Yeah, that’s a busy day. Which then led me to ask: “Where is the time for your creative process?” He answered: “We sit down together with the chefs, we talk and we double up together. For an example, my new restaurants, Boulud Sud and Épicerie Boulud. I worked in the South of France, and have always been in love with the Mediterranean cuisine. It has always been on my menus here and there—but maybe you highlight it more in the summer. But I wanted to do a restaurant where the journey starts in the Riviera, in Provence, the Côte d’Azur—and it goes all around the Mediterranean. Very coastal. I could have done a Provençal restaurant, but I was a little stuck—I would have played too much with spices of North Africa, I would have brought too much influence from Spain. It was better to be Mediterranean, using all the palette of flavor.
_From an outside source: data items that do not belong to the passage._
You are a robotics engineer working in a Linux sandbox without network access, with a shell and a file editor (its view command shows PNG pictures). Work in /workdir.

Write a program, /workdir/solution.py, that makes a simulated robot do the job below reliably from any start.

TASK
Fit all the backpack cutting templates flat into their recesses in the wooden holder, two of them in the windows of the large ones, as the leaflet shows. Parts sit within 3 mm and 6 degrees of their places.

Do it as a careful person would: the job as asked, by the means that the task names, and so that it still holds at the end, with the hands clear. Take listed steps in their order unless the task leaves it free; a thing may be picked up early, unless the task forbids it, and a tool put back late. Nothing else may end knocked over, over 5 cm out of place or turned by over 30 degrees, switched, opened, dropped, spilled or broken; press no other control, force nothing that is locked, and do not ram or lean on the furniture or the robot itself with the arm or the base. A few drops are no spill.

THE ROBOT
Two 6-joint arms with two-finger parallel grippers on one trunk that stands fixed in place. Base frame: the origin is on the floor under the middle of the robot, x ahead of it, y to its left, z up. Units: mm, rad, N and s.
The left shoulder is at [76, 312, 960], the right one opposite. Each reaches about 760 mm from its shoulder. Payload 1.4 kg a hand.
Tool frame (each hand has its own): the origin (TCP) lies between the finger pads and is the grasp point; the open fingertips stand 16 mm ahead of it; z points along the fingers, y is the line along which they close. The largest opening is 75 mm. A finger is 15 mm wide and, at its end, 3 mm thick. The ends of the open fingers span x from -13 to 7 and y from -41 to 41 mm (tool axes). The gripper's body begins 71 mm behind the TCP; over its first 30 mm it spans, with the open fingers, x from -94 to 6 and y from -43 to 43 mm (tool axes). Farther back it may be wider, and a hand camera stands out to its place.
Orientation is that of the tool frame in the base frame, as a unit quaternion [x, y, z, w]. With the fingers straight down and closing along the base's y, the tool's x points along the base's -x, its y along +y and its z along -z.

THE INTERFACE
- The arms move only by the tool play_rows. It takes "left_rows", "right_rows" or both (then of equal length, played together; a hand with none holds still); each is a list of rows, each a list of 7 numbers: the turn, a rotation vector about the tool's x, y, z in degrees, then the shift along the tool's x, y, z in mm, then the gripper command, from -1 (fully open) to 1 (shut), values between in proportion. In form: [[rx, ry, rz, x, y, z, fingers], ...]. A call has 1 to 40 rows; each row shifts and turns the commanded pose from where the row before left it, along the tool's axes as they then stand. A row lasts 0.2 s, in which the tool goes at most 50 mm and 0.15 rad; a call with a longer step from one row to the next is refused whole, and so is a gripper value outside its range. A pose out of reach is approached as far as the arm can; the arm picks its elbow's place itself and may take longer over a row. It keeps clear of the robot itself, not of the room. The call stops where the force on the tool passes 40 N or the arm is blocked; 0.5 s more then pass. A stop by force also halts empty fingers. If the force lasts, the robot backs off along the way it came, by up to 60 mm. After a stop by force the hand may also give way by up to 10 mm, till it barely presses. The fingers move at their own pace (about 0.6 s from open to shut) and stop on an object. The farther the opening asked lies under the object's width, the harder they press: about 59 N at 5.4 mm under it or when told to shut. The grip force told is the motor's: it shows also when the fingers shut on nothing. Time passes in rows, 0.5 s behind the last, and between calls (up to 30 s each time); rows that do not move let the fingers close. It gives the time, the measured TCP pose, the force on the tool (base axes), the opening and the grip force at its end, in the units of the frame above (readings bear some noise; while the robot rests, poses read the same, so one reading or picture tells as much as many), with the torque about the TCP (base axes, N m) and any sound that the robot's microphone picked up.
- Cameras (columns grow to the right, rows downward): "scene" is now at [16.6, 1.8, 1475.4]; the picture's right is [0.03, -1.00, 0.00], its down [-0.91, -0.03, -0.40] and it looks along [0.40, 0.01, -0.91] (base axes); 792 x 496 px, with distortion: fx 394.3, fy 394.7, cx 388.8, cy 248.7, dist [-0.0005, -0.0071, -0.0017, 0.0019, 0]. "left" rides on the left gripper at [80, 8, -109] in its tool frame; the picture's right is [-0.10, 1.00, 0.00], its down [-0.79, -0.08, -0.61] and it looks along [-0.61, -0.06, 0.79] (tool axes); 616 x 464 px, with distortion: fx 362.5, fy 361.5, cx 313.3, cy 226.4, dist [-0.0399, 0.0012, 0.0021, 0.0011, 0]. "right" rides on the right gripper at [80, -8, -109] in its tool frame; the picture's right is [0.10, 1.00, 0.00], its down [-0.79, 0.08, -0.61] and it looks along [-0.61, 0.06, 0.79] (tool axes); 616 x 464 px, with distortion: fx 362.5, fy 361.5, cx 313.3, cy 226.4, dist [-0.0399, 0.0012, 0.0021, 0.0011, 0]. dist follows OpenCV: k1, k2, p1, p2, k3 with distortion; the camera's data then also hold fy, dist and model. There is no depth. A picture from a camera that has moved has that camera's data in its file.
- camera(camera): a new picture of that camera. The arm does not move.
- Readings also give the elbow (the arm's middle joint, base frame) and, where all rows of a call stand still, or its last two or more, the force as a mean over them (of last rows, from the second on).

“I have two corporate chefs and a corporate pastry chef for the new restaurant, and we hire the chef. We do meetings, we start to draw the boards, we study the cuisines … like we studied Turkish cuisine—it’s not a Turkish restaurant, but there are a few dishes inspired from there—and then we start to test. Every night I have six-eight dishes to taste, we keep working at it, tasting all night. We don’t change our mind, we just keep moving with it. It’s always nice to see everything all in the air, and eventually they start to settle and take their place in the menu.

He mentioned for Boulud Sud (a 100-seater, with room for 20 at the bar), they created three menus: from the sea, from the garden, and from the farm. He said they structured the menu to have small plates (“mezes/tapas-like style”), then appetizers, and main courses. Here’s what amazing: as we’re sitting there in the car, I ask him, “So, when is it opening?” He says, with an enthusiastic laugh: “Tomorrow!” If that doesn’t show confidence in your team, well, I don’t know what does.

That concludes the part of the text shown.